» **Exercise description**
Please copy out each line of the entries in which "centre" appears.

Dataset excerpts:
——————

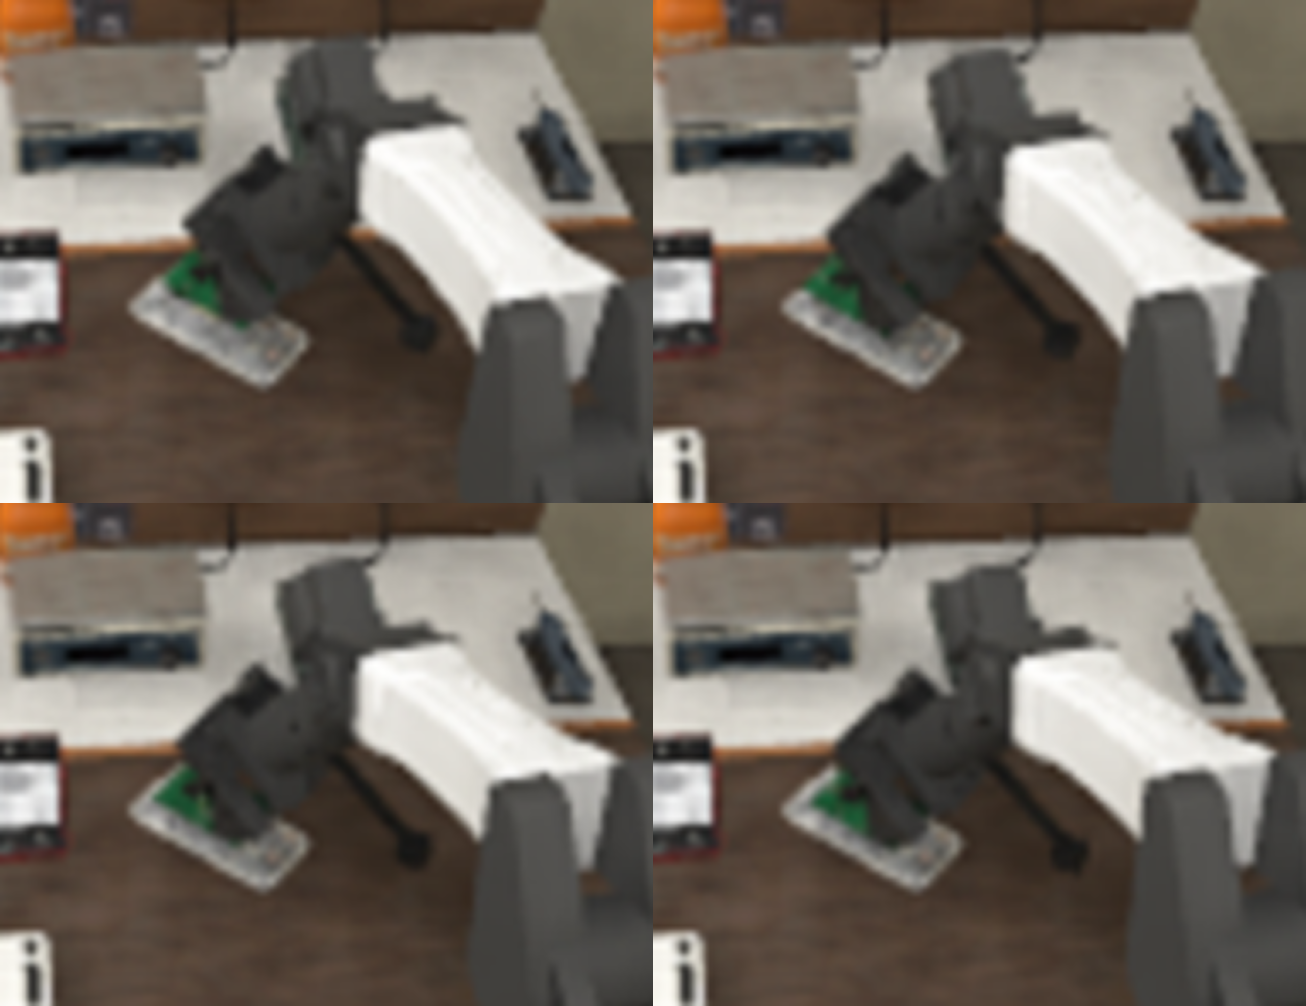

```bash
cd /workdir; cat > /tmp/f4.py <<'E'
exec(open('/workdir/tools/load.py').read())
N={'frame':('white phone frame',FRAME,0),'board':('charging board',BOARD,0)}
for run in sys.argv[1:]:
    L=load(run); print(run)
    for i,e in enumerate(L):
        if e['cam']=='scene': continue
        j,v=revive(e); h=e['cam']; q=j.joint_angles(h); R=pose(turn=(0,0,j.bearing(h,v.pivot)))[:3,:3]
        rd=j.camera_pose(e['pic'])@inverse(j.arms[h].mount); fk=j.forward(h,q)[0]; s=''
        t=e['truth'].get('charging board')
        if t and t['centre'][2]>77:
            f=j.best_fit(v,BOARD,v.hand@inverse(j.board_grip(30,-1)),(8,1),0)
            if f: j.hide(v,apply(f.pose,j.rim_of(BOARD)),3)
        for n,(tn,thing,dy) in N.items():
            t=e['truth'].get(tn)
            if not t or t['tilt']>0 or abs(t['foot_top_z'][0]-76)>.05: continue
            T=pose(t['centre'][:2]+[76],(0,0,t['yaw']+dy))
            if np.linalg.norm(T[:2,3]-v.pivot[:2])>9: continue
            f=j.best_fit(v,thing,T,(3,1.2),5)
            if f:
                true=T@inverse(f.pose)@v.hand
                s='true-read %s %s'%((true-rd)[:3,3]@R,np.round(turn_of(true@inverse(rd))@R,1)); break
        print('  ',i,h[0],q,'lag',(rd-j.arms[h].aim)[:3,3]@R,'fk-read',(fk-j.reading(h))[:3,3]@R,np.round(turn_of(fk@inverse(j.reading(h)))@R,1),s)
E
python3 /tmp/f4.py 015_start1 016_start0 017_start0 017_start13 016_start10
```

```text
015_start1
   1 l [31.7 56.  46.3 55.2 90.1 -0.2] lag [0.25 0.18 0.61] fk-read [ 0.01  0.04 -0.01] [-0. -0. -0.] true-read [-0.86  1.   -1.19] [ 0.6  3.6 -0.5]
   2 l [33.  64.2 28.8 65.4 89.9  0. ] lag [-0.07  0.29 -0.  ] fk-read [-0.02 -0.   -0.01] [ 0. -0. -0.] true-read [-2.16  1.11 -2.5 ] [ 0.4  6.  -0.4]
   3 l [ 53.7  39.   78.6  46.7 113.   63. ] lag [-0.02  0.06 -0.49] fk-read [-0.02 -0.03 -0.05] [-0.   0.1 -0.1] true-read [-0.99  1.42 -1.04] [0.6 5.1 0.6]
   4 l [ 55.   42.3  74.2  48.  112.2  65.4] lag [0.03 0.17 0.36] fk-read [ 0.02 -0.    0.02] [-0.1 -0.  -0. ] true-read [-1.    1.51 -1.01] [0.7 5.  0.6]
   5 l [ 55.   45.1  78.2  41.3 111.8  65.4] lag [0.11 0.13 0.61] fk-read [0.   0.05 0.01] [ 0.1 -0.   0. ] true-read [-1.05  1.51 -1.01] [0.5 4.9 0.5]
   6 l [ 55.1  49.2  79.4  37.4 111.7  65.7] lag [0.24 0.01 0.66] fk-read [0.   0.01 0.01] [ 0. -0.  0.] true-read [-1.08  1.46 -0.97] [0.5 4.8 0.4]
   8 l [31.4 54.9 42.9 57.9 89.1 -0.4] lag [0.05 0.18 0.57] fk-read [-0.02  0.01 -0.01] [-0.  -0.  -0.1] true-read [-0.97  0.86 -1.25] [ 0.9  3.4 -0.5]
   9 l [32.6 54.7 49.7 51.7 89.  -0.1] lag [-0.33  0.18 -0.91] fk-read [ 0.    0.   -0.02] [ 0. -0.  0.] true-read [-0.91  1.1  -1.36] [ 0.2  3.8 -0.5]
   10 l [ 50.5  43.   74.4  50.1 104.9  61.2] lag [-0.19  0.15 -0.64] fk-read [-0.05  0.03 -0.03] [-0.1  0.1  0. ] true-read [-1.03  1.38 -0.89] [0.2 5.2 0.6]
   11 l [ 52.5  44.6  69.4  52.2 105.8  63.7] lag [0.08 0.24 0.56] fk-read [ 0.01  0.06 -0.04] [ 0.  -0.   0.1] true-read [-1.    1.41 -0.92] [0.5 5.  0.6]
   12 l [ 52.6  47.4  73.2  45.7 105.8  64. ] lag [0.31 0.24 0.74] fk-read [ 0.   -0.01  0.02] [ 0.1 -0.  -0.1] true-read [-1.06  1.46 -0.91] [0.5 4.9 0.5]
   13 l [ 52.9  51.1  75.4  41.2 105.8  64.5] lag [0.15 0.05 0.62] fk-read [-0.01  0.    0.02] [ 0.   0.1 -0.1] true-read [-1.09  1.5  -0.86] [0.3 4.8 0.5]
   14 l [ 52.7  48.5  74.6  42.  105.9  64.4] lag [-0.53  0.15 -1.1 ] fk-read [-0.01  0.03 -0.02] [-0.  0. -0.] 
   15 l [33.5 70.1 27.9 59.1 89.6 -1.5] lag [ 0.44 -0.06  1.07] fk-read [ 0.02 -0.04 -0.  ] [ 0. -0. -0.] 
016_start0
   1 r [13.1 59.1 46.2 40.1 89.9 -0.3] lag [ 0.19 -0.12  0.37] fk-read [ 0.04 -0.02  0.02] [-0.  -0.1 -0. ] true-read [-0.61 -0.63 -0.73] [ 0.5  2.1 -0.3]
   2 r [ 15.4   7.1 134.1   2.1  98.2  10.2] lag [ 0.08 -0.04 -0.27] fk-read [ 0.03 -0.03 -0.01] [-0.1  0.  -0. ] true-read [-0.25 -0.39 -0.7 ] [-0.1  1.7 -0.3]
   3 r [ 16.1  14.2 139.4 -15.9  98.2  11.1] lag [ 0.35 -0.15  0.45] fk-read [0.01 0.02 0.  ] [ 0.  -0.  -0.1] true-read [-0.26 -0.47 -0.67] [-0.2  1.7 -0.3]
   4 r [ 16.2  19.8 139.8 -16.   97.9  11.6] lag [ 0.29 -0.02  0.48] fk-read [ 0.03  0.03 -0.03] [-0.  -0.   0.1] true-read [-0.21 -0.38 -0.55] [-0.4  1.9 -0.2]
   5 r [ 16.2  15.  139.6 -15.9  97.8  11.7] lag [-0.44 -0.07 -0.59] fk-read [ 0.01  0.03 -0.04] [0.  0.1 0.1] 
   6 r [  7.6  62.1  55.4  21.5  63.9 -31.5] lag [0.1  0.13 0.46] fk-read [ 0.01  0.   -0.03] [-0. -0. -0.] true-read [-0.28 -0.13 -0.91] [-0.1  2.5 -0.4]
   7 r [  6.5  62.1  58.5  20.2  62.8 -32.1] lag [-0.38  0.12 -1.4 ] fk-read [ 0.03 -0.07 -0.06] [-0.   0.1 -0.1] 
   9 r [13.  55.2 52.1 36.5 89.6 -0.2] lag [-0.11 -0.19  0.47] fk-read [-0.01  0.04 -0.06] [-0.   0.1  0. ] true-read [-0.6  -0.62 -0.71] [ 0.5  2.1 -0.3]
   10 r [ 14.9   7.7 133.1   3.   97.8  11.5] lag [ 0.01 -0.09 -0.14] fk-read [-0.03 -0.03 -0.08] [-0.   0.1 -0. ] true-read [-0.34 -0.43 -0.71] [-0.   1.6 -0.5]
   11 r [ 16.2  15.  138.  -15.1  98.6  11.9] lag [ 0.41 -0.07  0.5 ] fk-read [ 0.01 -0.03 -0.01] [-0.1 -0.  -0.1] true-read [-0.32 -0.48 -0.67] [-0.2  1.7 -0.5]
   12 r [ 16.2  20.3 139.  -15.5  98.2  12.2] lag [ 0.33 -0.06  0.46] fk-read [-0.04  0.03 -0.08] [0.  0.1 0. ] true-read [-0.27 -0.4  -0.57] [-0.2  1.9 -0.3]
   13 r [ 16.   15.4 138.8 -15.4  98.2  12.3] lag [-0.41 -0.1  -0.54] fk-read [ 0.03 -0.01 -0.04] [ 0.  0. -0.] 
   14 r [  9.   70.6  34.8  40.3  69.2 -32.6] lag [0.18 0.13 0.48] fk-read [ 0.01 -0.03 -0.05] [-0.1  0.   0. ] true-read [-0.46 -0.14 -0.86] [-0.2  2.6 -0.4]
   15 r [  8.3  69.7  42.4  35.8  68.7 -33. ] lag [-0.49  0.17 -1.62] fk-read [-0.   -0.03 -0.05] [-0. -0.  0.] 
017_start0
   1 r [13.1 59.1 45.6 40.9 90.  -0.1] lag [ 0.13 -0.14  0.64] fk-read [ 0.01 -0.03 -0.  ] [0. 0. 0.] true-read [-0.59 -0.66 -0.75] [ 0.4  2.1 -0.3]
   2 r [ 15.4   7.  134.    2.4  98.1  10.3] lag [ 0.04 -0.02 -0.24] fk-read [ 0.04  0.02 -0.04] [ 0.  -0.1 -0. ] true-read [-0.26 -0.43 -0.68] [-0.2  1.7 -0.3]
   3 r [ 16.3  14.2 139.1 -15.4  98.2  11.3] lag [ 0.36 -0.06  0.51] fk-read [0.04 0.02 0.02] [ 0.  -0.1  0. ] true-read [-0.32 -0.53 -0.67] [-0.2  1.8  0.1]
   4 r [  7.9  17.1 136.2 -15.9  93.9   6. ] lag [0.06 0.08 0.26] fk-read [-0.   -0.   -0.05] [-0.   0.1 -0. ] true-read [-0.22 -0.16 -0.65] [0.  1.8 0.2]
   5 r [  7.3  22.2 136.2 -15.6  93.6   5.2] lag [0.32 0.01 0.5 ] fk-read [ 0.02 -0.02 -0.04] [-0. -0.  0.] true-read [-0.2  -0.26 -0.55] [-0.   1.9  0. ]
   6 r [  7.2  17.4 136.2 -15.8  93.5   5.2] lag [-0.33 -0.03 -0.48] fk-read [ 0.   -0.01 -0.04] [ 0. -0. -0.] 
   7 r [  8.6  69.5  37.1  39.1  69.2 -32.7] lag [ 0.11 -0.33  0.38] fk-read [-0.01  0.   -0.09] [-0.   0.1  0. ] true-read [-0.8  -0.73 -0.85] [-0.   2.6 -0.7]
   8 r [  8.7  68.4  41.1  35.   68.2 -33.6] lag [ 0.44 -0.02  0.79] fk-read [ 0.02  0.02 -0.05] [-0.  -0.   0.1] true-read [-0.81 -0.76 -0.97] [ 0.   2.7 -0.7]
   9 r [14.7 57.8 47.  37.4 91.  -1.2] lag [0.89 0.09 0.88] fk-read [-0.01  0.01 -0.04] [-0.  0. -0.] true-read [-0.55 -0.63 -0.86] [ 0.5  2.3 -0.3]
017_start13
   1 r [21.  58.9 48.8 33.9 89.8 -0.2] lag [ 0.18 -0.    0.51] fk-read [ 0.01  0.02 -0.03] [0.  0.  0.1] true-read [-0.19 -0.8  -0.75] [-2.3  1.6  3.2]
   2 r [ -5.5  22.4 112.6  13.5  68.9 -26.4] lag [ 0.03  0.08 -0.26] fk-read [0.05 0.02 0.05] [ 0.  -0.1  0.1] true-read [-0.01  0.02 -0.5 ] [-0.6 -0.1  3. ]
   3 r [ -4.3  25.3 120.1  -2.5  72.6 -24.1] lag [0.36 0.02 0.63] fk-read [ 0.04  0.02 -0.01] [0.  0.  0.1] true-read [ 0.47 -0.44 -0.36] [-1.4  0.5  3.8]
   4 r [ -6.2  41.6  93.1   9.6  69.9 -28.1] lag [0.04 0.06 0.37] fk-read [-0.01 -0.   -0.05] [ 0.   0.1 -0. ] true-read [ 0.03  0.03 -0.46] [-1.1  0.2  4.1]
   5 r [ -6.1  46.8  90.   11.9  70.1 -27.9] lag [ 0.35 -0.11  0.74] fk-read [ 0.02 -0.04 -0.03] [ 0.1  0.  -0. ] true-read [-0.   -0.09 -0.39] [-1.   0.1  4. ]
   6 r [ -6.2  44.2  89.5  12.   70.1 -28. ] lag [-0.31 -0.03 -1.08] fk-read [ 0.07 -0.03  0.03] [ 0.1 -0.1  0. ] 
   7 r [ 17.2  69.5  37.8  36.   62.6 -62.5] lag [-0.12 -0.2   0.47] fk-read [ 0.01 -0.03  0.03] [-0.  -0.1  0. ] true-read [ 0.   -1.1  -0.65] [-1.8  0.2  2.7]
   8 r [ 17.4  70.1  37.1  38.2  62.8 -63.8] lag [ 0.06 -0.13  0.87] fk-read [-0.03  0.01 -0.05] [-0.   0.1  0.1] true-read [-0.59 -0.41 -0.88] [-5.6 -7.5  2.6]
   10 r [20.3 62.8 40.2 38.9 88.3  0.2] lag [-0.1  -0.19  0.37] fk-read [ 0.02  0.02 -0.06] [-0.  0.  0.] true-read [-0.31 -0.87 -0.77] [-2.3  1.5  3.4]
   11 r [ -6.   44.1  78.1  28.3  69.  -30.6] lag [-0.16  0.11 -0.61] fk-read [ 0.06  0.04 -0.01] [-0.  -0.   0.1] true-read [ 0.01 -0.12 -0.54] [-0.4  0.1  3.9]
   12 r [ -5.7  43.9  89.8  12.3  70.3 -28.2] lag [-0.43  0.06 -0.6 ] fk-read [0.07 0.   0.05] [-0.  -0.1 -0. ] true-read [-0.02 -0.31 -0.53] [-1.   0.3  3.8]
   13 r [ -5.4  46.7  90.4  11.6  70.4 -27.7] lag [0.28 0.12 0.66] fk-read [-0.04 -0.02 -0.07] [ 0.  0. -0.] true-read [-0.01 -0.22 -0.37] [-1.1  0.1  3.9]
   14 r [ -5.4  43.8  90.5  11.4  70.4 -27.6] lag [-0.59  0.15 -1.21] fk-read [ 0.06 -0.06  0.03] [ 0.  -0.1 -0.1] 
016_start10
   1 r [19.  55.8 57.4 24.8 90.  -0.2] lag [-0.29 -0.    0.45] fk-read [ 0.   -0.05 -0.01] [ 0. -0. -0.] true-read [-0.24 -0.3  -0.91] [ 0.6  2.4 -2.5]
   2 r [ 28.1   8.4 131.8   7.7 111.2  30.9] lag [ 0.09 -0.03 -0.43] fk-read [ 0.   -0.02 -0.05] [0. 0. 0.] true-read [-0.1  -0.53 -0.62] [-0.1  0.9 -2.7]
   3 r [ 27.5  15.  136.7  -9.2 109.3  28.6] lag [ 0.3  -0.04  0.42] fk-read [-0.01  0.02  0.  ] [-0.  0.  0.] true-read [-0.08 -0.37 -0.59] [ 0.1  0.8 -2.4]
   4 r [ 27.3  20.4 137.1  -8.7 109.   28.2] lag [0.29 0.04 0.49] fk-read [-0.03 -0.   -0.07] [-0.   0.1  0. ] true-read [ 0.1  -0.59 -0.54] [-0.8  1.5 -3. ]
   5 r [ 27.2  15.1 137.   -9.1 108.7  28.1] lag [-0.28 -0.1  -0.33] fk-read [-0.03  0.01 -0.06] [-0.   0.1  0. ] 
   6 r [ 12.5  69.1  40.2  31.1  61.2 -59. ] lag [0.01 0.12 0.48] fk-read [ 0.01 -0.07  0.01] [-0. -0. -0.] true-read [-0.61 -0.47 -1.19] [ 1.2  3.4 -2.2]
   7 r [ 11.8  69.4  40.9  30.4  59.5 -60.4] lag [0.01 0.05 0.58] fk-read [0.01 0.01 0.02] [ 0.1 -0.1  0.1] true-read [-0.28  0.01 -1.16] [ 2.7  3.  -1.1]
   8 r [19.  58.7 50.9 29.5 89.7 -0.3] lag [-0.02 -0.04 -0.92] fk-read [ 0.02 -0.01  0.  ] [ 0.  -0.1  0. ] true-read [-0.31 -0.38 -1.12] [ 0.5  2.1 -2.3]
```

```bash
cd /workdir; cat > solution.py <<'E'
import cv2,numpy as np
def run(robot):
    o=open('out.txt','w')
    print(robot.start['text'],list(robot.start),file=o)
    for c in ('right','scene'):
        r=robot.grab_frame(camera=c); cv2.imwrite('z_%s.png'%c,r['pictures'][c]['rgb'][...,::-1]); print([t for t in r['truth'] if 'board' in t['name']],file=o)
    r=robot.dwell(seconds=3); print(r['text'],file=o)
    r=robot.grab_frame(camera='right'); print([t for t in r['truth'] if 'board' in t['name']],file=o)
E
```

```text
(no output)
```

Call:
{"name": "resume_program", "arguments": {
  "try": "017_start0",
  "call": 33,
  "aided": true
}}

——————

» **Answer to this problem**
        if t and t['centre'][2]>77:
            T=pose(t['centre'][:2]+[76],(0,0,t['yaw']+dy))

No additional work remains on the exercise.